Commanding NCO: Tell the ... joke.

Joke Brigade: (together) Wenn ist das Nunstruck git und Slotermeyer? Ja! ... Beiherhund das Oder die Flipperwaldt gersput!

(Pan out of the British trench across war-torn landscape and come to rest where presumably the German trench is. There is a pause and then a group of Germans rear up in hysterics.)

Voice Over: It was a fantastic success. Over sixty thousand times as powerful as Britain's great pre-war joke ...Cut to a film of Chamberlain brandishing the 'Peace in our time' bit of paper ... and one which Hider just couldn't match.

Film of Hitler rally. Hitler speaks; subtitles are superimposed.
SUBTITLE: 'MY DOG'S GOT NO NOSE'
A young soldier responds:
SUBTITLE: HOW DOES HE SMELL?
Hitler speaks:
SUBTITLE: AWFUL'


The German joke in reply:

Voice Over: But at Peenemunde in the Autumn of '44, the Germans were working on a joke of their own.

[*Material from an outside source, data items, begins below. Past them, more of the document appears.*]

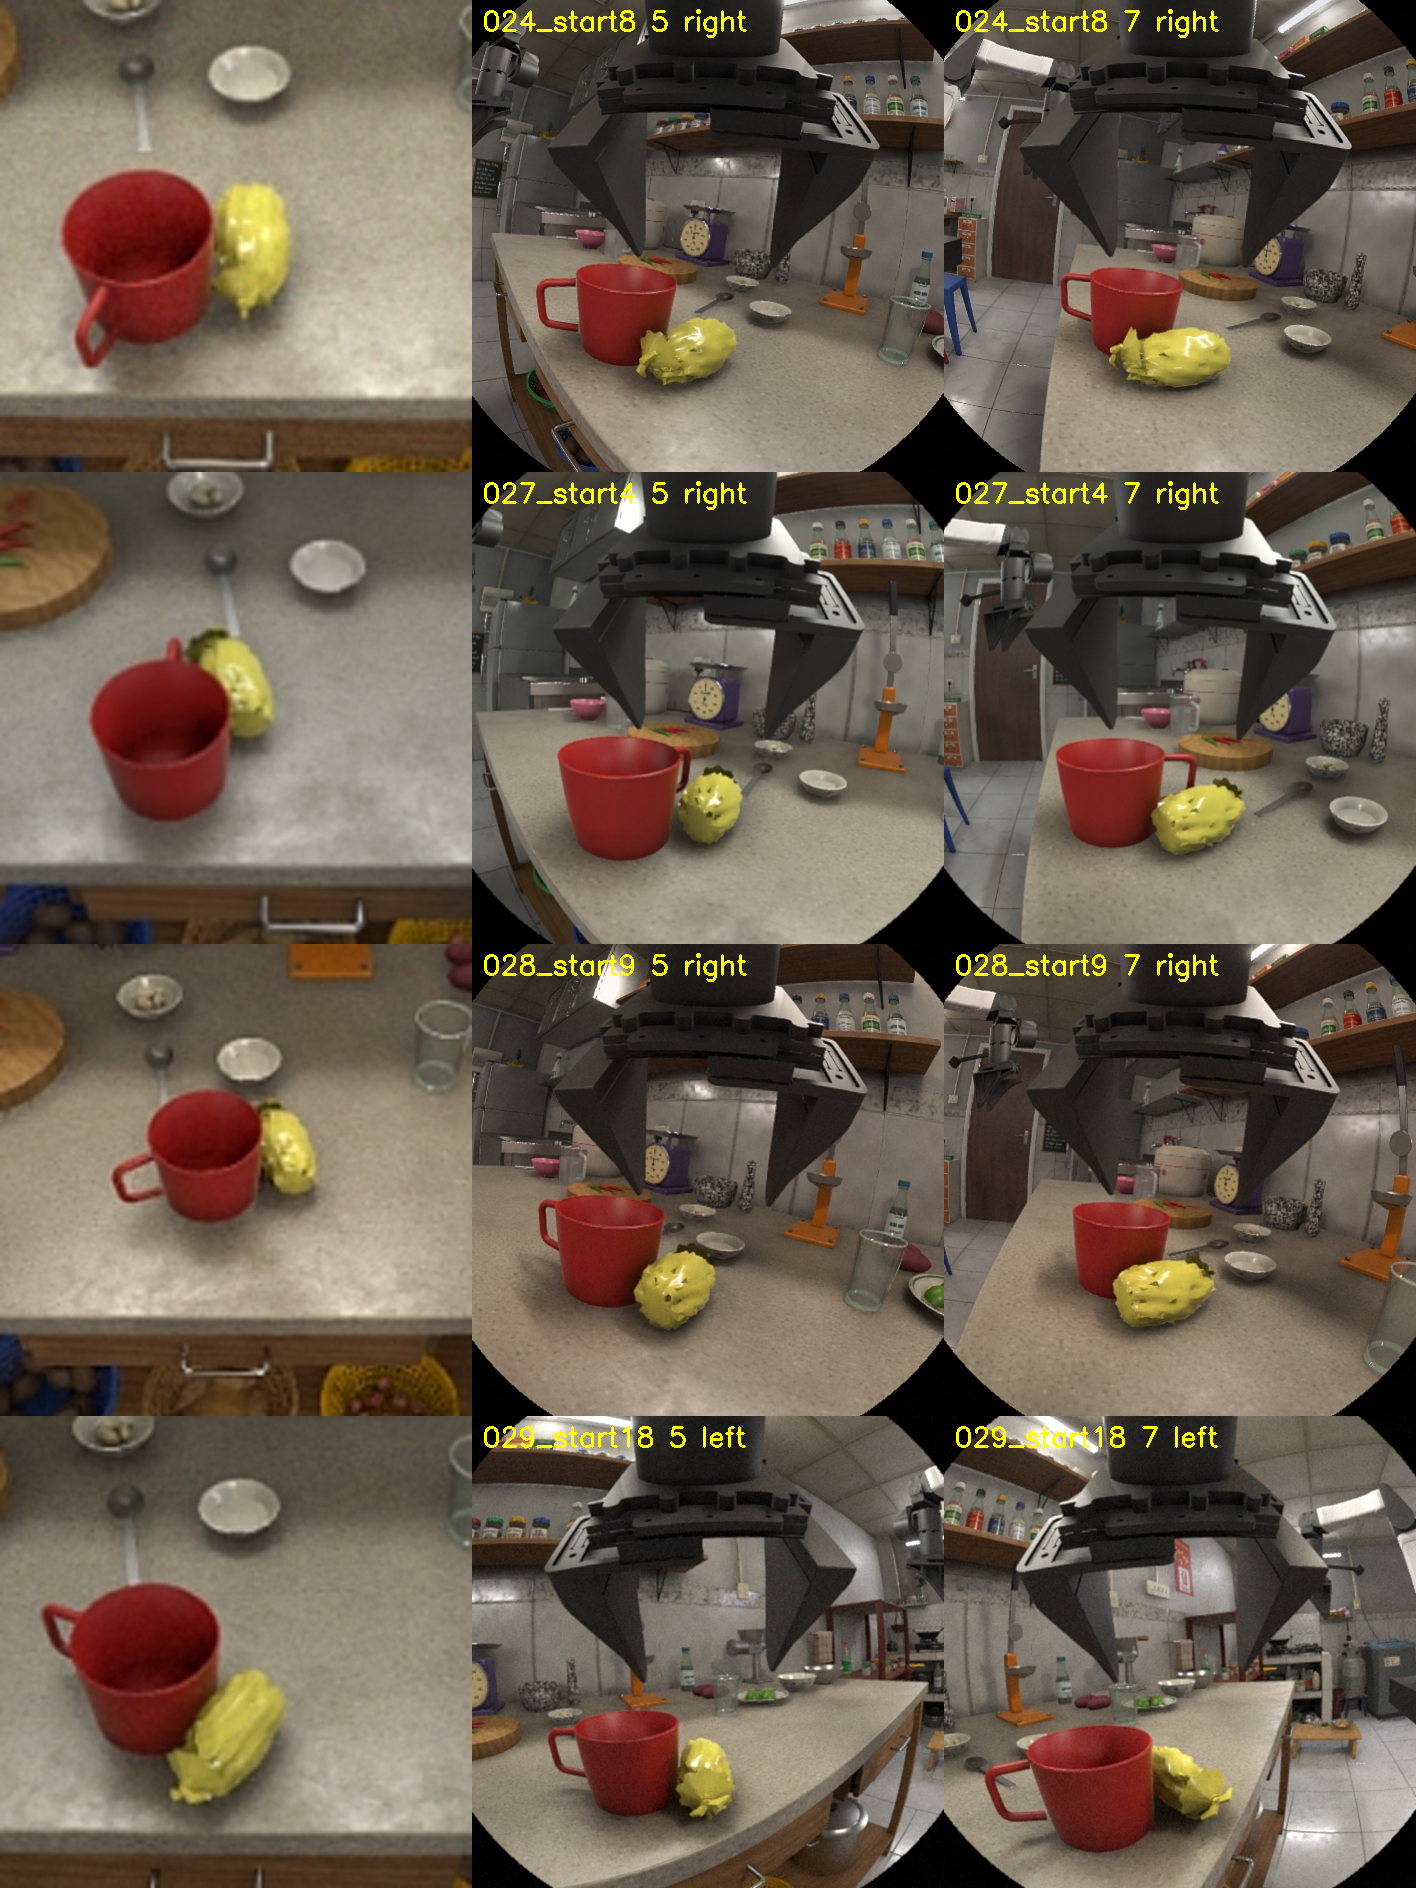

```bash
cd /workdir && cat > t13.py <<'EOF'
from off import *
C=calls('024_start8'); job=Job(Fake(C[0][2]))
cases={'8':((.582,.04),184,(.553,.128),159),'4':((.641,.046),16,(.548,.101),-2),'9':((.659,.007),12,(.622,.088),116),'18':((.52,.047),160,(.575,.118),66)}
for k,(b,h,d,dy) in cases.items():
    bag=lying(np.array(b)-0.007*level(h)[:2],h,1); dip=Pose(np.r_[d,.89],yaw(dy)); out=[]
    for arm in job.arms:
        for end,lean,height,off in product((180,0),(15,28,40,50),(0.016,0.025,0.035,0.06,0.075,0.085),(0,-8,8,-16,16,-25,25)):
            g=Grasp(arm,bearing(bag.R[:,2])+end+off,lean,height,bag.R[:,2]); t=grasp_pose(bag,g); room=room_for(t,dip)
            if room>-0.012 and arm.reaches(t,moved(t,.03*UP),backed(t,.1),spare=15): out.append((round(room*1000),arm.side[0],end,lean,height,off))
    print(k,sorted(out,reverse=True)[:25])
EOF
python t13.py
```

(A German general is seated at an imposing desk. Behind him stands Otto, labelled 'A Different Gestapo Officer'. Bespectacled German scientist/joke writer enters room. He clean his throat and reads from card.)

German Joker: Die ist ein Kinnerhunder und zwei Mackel uber und der bitte schon ist den Wunderhaus sprechensie. 'Nein' sprecht der Herren 'Ist aufern borger mit zveitingen'.

He finishes and looks hopeful.

Otto: We let you know.

(He shoots him. Film of German sdentists.)

Voice Over: But by December their joke was ready, and Hitler gave the order for the German V-Joke to be broadcast in English.

(Cut to 1940's wartime radio set with couple anxiously listening to it.)

Radio: (crackly German voice) Der ver zwei peanuts, valking down der strasse, and von vas... assaulted! peanut. Ho-ho-ho-ho.


--Hawk
I don't know what was so funny about the Monte Python bit, but they are comedy masters and my wife and I laughed our asses off. I must have needed a good laugh and maybe she was laughing at me. Thanks
 
Must be sumthin' to that 'Southern' thing when it comes to the variants of English.

Tasmania, New Zealand, former Rhodesia or South Africa produce some of the most interesting of flavours..

I have been told that we have really "flat" accents and can apparently be understood really easily.
Over here it's Aluminium as in AL (Short for Albert) -A-MINIUM and funnily enough every time I hear someone from the states say Aluminum is grinds my balls. Each to their own I suppose.